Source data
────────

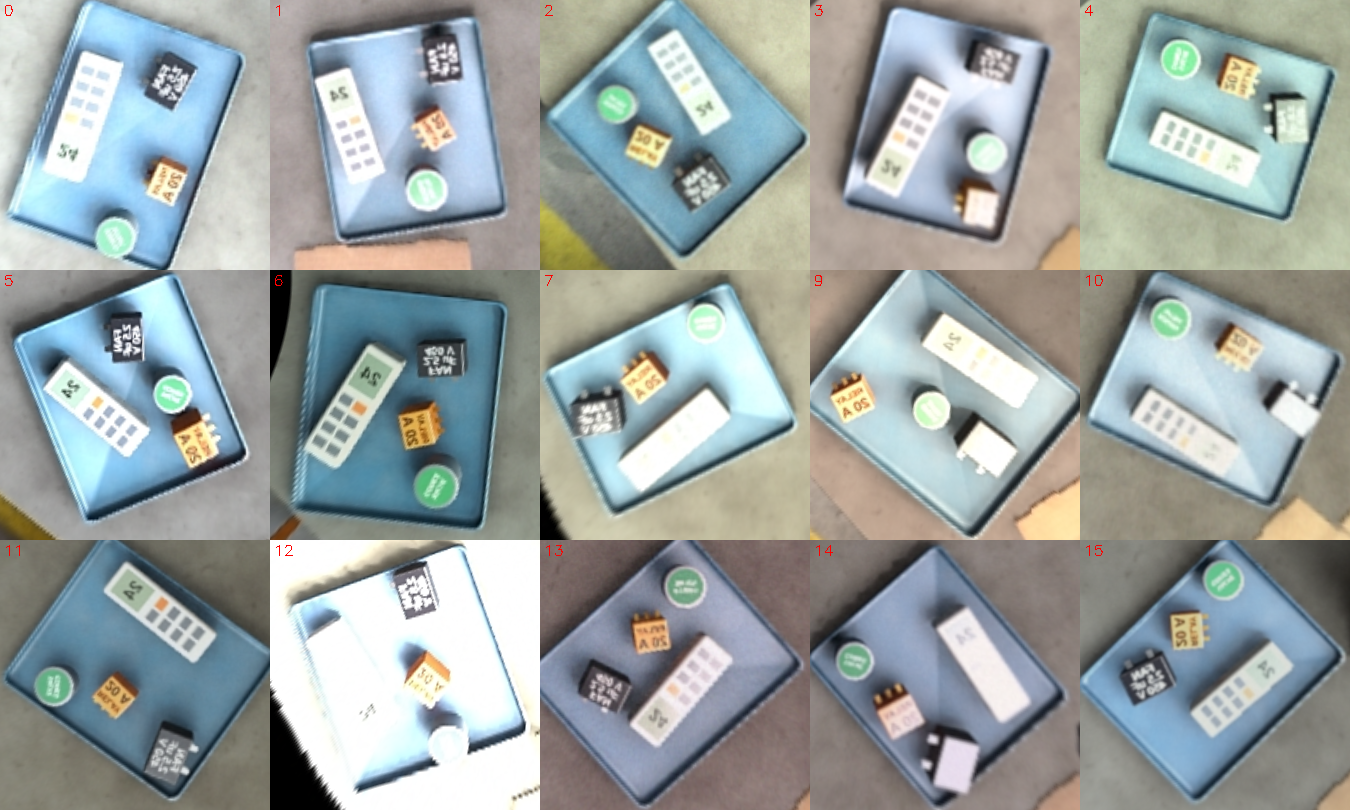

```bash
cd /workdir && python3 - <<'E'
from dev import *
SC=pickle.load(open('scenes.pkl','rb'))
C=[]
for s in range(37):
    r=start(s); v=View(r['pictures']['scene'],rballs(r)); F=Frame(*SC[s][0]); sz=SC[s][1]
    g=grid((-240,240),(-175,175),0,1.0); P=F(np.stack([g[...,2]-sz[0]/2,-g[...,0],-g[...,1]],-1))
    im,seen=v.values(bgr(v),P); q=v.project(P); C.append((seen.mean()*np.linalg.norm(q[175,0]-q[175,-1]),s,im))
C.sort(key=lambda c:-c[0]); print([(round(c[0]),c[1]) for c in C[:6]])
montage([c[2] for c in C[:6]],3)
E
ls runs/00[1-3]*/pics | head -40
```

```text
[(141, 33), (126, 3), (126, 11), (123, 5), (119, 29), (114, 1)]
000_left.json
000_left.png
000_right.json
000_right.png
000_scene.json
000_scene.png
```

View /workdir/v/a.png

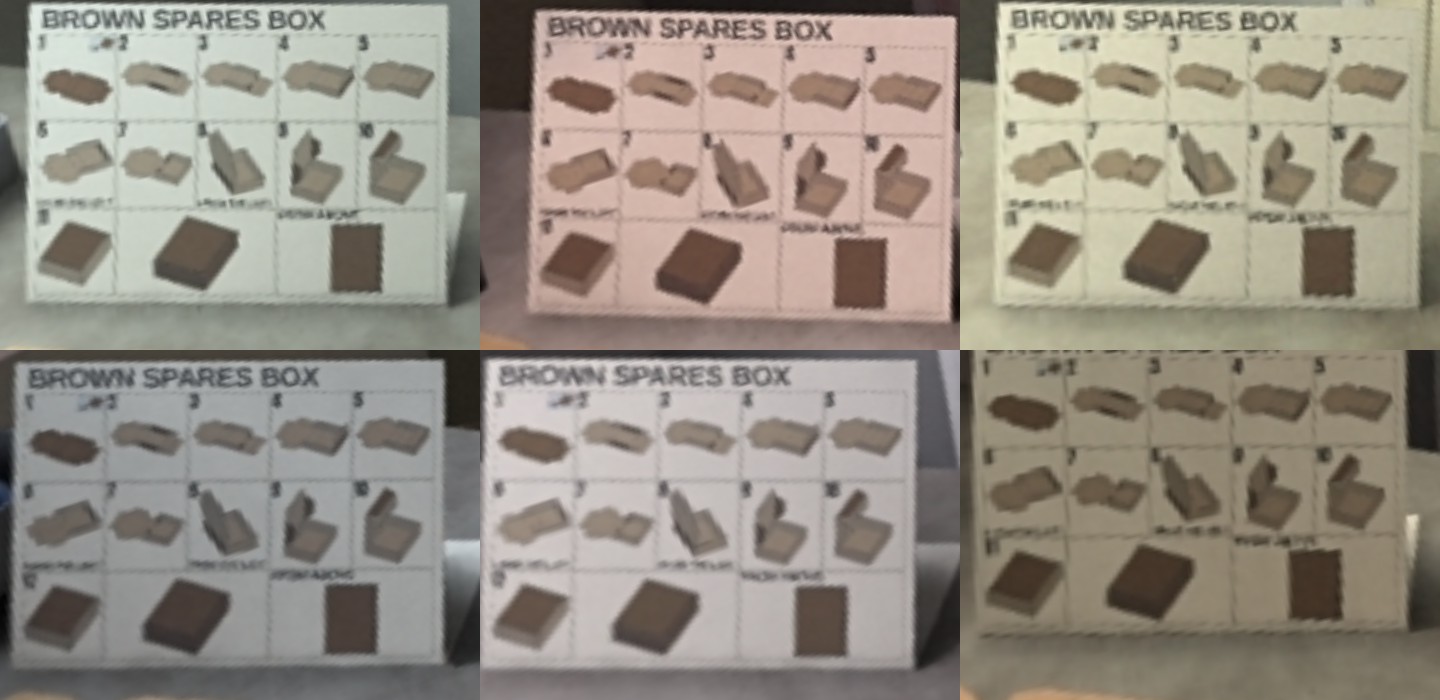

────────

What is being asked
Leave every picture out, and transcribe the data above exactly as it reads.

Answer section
```bash
cd /workdir && python3 - <<'E'
from dev import *
SC=pickle.load(open('scenes.pkl','rb'))
C=[]
for s in range(37):
    r=start(s); v=View(r['pictures']['scene'],rballs(r)); F=Frame(*SC[s][0]); sz=SC[s][1]
    g=grid((-240,240),(-175,175),0,1.0); P=F(np.stack([g[...,2]-sz[0]/2,-g[...,0],-g[...,1]],-1))
    im,seen=v.values(bgr(v),P); q=v.project(P); C.append((seen.mean()*np.linalg.norm(q[175,0]-q[175,-1]),s,im))
C.sort(key=lambda c:-c[0]); print([(round(c[0]),c[1]) for c in C[:6]])
montage([c[2] for c in C[:6]],3)
E
ls runs/00[1-3]*/pics | head -40
```

```text
[(141, 33), (126, 3), (126, 11), (123, 5), (119, 29), (114, 1)]
000_left.json
000_left.png
000_right.json
000_right.png
000_scene.json
000_scene.png
```

View /workdir/v/a.png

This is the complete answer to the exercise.